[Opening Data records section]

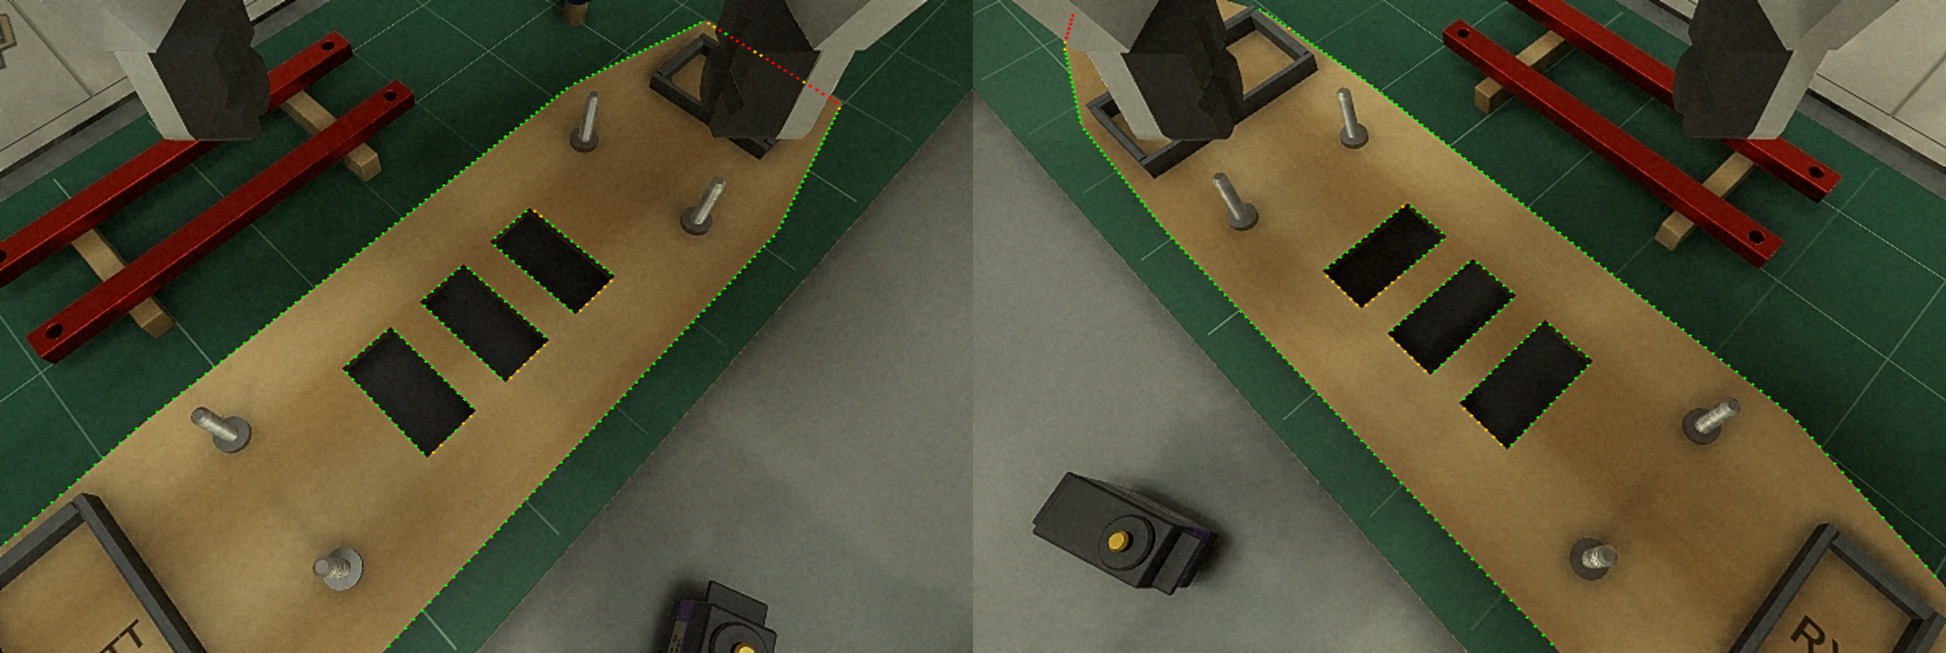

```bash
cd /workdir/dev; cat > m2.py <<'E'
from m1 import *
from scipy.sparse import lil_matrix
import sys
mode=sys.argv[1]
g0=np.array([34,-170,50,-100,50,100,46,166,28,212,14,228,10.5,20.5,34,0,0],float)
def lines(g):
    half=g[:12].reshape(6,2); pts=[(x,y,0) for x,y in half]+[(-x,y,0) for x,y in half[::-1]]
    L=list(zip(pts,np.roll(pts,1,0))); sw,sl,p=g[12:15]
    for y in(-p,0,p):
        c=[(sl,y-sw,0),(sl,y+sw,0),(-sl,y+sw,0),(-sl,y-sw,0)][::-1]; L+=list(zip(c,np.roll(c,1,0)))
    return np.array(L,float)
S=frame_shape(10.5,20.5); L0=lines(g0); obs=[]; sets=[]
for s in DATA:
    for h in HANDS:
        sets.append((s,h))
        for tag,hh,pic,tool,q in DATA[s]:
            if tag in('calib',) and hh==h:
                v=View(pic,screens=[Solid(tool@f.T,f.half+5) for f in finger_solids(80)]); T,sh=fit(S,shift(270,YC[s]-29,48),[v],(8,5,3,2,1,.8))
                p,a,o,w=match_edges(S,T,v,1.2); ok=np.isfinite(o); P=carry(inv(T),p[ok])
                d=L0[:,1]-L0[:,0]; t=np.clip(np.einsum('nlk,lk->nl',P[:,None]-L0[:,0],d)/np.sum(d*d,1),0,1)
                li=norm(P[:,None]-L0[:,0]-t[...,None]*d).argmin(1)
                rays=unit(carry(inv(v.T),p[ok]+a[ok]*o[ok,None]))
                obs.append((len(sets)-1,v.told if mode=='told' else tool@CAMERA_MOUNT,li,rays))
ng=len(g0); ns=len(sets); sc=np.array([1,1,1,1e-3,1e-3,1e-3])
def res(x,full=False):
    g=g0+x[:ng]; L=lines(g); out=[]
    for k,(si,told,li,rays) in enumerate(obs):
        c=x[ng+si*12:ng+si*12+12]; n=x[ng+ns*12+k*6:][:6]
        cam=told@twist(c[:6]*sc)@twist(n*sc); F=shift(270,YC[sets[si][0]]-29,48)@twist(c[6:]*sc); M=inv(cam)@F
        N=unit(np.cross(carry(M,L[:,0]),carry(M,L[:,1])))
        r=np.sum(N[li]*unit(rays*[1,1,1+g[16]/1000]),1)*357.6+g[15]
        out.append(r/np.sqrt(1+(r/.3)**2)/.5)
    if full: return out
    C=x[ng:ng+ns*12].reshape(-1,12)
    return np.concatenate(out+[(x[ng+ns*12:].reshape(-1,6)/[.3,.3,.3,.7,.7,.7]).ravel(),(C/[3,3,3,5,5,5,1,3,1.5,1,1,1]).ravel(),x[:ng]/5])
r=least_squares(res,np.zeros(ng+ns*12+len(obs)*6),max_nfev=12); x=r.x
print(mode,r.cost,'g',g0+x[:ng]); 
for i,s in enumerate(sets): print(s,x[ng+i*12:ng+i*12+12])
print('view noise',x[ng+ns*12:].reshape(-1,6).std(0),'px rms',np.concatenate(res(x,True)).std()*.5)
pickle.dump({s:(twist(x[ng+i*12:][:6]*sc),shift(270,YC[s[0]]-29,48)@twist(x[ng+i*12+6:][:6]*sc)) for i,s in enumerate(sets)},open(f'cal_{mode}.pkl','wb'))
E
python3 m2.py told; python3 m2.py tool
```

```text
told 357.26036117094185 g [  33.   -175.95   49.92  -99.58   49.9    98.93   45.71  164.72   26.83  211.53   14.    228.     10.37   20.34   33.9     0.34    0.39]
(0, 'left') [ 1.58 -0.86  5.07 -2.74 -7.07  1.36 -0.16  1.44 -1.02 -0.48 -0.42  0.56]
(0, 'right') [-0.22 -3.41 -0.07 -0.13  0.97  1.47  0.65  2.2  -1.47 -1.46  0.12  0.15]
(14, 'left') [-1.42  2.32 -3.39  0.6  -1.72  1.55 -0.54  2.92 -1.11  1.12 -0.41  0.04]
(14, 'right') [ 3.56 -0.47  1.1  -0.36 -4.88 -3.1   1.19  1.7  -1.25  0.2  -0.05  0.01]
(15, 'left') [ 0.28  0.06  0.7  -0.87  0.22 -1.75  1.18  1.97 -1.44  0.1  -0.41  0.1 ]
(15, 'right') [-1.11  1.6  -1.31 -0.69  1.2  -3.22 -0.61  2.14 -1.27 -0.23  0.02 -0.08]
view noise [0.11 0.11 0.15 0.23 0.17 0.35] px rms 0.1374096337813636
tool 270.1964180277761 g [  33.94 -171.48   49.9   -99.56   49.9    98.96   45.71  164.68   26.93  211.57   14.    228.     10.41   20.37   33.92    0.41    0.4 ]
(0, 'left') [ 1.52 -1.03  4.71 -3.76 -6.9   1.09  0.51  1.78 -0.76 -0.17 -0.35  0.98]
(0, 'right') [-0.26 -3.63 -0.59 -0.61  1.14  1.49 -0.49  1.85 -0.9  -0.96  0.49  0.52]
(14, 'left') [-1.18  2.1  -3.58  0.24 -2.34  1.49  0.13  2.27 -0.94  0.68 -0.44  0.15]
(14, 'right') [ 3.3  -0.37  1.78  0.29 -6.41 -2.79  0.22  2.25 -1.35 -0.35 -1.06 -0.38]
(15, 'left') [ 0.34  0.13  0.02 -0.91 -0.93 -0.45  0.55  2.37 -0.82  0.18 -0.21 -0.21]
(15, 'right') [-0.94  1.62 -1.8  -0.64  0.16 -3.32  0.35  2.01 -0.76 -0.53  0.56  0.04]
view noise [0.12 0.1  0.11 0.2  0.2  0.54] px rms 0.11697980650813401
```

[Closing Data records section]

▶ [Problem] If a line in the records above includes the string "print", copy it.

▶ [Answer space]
print(mode,r.cost,'g',g0+x[:ng]); 
for i,s in enumerate(sets): print(s,x[ng+i*12:ng+i*12+12])
print('view noise',x[ng+ns*12:].reshape(-1,6).std(0),'px rms',np.concatenate(res(x,True)).std()*.5)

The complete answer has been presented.